ADDIS ABABA (Reuters) - The head of the Africa Centres for Disease Control and Prevention on Thursday rejected an assertion by Tanzania’s president that coronavirus tests it supplied are faulty.
Tanzania’s government spokesman said a team was conducting investigations on the laboratory that conducted the tests, and the outcome will be made public once complete. The World Health Organization expressed confidence in the tests.
On Sunday, Tanzanian President John Magufuli said the imported test kits were faulty after they had returned positive results on a goat and a pawpaw - among several non-human samples submitted for testing, with technicians left deliberately unaware of their origins.
The next day, the head of the national health laboratory in charge of testing was suspended. The president did not say why the authorities had been initially suspicious of the tests.
“The tests that Tanzania is using, we know they are working very well,” John Nkengasong told journalists.
The Africa CDC, along with the Jack Ma Foundation, a charity founded by the Chinese billionaire, supplied the tests, Nkengasong said.
Ma, founder of Alibaba Group, has donated thousands of tests kits, masks and protective gear to African nations and the equipment is being used across the continent. No other countries have made public complaints about the tests.
“We are very instrumental in training, providing training to nearly all countries and providing them with test kits. We’ve also in the last couple of weeks and months distributed tests from the Jack Ma Foundation that have been validated and proven to be very, very reliable,” Nkengasong said.
Hassan Abbas, Tanzania’s chief government spokesman, said the government had formed a team of experts to examine the lab that conducted the tests, and it would give the outcome of the results once completed.
“What the president said was based on initial tests run by using animals ... to test the veracity of the test results,” Abbas said.

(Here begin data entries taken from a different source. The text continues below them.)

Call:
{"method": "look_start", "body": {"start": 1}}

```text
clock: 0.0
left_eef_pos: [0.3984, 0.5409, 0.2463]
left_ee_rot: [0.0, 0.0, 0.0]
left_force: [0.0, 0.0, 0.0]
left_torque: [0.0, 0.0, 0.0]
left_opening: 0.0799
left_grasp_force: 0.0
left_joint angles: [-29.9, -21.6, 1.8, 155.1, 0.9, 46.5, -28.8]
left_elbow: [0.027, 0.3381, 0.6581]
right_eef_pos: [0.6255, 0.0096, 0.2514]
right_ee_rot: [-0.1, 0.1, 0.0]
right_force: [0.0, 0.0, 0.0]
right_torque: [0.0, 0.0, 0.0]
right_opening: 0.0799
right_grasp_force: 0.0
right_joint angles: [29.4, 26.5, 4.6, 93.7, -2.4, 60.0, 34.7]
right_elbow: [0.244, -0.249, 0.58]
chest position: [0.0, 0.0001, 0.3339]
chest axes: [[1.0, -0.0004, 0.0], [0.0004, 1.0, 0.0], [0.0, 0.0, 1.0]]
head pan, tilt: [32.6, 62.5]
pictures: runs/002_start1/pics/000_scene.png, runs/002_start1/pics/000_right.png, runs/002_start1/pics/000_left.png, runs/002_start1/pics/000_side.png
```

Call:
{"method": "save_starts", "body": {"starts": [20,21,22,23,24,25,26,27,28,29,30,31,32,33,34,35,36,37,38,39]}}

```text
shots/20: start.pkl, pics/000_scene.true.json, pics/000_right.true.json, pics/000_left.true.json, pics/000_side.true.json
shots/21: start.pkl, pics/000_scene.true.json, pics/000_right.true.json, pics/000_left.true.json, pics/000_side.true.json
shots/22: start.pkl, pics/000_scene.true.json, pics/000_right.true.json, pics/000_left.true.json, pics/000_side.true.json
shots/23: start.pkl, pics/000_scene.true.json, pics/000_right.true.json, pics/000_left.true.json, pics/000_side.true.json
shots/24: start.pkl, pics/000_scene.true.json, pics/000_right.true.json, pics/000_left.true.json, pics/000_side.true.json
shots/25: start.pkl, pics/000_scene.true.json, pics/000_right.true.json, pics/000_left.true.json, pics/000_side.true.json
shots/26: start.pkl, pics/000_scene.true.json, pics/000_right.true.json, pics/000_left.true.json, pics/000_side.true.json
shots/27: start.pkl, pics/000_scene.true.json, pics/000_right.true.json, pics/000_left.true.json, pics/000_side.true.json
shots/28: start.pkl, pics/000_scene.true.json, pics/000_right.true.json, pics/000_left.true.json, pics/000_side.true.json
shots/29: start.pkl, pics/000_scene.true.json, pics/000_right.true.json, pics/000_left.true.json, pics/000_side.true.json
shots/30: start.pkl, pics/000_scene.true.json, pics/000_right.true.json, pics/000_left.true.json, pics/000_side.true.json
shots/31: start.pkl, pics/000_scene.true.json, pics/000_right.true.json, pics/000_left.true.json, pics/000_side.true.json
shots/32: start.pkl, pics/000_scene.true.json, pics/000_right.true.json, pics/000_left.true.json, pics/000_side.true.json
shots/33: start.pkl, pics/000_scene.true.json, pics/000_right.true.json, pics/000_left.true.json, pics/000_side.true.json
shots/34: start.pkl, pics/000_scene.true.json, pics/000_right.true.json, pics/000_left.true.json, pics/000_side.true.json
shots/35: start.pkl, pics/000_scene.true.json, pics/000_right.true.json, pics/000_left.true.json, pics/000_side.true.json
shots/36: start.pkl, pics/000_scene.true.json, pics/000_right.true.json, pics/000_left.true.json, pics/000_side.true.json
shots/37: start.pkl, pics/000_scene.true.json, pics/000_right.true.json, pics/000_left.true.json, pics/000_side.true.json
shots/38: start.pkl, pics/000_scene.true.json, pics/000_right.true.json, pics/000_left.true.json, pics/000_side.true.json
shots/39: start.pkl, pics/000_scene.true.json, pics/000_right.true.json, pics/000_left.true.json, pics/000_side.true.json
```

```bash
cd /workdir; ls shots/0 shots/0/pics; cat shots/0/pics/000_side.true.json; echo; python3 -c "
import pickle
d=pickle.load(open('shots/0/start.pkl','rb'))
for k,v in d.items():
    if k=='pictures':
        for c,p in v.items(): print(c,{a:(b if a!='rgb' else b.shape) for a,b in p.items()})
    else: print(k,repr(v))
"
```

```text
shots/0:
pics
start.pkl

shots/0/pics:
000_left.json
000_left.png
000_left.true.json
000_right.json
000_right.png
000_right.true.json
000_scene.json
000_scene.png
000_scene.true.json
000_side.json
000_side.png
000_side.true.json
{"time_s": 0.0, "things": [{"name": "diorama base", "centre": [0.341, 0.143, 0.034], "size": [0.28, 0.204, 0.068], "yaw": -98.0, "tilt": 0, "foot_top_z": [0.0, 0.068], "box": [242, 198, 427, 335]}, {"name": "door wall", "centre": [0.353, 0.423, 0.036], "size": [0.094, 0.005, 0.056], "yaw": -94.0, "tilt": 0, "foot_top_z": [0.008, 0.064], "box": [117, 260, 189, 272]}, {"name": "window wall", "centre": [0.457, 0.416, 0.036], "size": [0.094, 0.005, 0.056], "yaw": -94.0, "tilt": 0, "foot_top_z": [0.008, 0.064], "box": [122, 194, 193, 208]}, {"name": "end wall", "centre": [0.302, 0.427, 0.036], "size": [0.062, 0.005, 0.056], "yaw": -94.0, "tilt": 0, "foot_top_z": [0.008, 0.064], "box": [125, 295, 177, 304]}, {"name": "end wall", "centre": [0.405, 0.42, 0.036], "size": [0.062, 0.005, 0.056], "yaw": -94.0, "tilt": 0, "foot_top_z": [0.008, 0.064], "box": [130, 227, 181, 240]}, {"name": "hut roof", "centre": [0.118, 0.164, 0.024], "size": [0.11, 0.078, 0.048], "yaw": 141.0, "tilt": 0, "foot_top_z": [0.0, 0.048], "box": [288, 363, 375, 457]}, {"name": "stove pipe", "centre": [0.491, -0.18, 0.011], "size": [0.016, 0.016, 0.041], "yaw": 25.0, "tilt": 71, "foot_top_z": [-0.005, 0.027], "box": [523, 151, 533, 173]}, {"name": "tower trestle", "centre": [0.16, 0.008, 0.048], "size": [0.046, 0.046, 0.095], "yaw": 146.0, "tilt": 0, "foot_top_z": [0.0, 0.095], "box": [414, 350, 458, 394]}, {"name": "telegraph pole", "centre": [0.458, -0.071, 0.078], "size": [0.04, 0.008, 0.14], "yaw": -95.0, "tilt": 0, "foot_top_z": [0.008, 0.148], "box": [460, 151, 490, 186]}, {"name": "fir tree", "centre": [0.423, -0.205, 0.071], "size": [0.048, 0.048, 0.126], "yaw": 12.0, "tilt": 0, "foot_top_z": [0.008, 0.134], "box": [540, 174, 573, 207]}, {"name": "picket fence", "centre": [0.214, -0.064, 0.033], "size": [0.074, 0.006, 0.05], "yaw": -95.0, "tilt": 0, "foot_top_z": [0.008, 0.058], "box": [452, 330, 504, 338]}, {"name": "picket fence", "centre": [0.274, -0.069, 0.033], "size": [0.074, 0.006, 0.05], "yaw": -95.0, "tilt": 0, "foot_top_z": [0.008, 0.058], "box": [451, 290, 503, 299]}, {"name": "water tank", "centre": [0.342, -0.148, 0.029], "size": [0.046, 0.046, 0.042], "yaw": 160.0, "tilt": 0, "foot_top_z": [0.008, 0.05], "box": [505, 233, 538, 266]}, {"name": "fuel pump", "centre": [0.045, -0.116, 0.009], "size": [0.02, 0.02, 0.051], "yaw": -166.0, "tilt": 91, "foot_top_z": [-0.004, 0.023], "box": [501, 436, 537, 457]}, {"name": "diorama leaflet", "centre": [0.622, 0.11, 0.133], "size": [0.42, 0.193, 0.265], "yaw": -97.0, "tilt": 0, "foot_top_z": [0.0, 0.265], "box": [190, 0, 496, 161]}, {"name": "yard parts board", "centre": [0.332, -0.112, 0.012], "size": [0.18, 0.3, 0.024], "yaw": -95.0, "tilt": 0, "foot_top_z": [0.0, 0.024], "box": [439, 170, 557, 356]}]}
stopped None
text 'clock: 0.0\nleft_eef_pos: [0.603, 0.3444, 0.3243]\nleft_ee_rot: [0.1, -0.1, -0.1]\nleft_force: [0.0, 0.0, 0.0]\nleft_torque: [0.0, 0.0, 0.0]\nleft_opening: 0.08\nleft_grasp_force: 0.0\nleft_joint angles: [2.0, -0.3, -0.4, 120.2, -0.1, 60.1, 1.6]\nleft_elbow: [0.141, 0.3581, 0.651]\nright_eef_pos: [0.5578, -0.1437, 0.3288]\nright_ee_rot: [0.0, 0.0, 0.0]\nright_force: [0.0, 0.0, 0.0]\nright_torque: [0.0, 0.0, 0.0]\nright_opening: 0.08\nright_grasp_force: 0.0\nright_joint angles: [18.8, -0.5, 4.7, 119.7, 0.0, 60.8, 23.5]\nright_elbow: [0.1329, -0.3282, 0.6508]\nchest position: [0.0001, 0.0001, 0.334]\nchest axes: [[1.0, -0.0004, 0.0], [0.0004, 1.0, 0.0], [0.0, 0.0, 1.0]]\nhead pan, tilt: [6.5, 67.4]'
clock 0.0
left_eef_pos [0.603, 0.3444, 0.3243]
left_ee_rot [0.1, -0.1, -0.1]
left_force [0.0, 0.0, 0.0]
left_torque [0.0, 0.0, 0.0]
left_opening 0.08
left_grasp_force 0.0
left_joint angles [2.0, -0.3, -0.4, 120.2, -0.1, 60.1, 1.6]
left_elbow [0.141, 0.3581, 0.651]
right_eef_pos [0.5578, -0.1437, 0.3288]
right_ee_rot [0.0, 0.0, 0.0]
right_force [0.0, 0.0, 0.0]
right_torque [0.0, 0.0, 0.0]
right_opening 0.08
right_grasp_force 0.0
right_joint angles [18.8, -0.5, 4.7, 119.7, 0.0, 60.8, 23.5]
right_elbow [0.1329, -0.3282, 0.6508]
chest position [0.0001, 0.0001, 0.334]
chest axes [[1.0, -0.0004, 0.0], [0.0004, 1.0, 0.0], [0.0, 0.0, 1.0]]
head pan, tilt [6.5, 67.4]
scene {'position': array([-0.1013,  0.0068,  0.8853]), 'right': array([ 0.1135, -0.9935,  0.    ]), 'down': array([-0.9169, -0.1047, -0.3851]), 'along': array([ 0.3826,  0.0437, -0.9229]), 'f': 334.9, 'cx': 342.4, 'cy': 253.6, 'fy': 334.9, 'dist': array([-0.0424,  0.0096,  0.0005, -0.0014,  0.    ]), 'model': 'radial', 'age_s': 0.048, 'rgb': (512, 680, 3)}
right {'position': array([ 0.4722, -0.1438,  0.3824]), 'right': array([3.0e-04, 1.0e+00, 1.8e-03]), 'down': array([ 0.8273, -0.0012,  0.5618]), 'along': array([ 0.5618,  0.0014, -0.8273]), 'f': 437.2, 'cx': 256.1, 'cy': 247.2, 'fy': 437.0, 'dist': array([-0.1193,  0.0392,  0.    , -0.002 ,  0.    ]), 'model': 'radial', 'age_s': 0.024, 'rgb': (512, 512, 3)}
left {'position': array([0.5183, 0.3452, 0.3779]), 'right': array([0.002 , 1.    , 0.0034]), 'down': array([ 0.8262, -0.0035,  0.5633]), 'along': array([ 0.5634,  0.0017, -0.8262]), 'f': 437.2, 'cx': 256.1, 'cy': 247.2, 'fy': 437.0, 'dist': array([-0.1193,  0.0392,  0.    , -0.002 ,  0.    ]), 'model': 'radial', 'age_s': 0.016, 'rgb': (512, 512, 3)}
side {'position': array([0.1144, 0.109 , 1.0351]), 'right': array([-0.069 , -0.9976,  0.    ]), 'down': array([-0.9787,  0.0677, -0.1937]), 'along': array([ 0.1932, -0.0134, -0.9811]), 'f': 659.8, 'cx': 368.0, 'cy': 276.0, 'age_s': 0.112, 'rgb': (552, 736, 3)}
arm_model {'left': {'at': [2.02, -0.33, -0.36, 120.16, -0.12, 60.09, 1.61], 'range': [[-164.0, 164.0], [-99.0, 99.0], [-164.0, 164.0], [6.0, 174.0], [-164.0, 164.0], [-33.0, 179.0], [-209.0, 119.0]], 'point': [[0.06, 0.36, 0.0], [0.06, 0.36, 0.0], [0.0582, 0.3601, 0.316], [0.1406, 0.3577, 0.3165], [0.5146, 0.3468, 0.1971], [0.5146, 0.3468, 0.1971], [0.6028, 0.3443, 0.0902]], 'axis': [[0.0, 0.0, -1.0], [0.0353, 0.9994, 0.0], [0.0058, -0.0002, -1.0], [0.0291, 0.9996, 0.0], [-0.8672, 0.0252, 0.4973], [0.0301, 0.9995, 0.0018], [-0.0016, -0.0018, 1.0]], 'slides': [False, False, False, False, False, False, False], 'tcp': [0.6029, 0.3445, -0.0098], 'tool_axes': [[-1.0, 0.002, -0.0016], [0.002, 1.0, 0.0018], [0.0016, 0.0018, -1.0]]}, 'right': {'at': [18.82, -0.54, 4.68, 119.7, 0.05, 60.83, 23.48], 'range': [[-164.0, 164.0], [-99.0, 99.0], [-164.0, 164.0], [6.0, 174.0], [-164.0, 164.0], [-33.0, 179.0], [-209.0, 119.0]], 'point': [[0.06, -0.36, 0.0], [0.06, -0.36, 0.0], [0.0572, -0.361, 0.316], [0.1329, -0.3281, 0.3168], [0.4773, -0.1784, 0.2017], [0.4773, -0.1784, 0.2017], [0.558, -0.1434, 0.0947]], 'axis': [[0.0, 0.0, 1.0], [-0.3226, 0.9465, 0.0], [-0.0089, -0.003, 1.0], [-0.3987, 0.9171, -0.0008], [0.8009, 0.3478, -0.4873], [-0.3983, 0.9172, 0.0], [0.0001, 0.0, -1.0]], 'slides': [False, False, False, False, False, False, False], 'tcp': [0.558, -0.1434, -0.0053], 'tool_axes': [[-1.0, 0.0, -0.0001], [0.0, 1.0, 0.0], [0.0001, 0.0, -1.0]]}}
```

“Our worry was based on empirical findings. Once the team finalises its work we will know the gravity of the lapses in the machines.”
Tanzania, where places of worship remain open, has at least 480 confirmed cases and 18 deaths, the fourth highest case load in Eastern Africa. But the data is from Sunday, the most recent day the government released figures.
Almost all other African nations release daily reports on the latest tallies on infections, fatalities and recoveries. Tanzania’s lag has prompted criticism from the country’s opposition that the government is being secretive.
Asked about Tanzania’s questioning of the tests, WHO Africa head Matshidiso Moeti said on a teleconference with the media: “We are convinced that the tests that have been provided ... both through procurement through WHO and those that came through Jack Ma donations, were not contaminated with the virus.”
Africa’s testing capacity has expanded sharply but it has still carried out only around 685 tests per million people, according to a Reuters tally of figures from the Africa CDC. By comparison, Europe has carried out nearly 17 million tests, or just under 23,000 per million.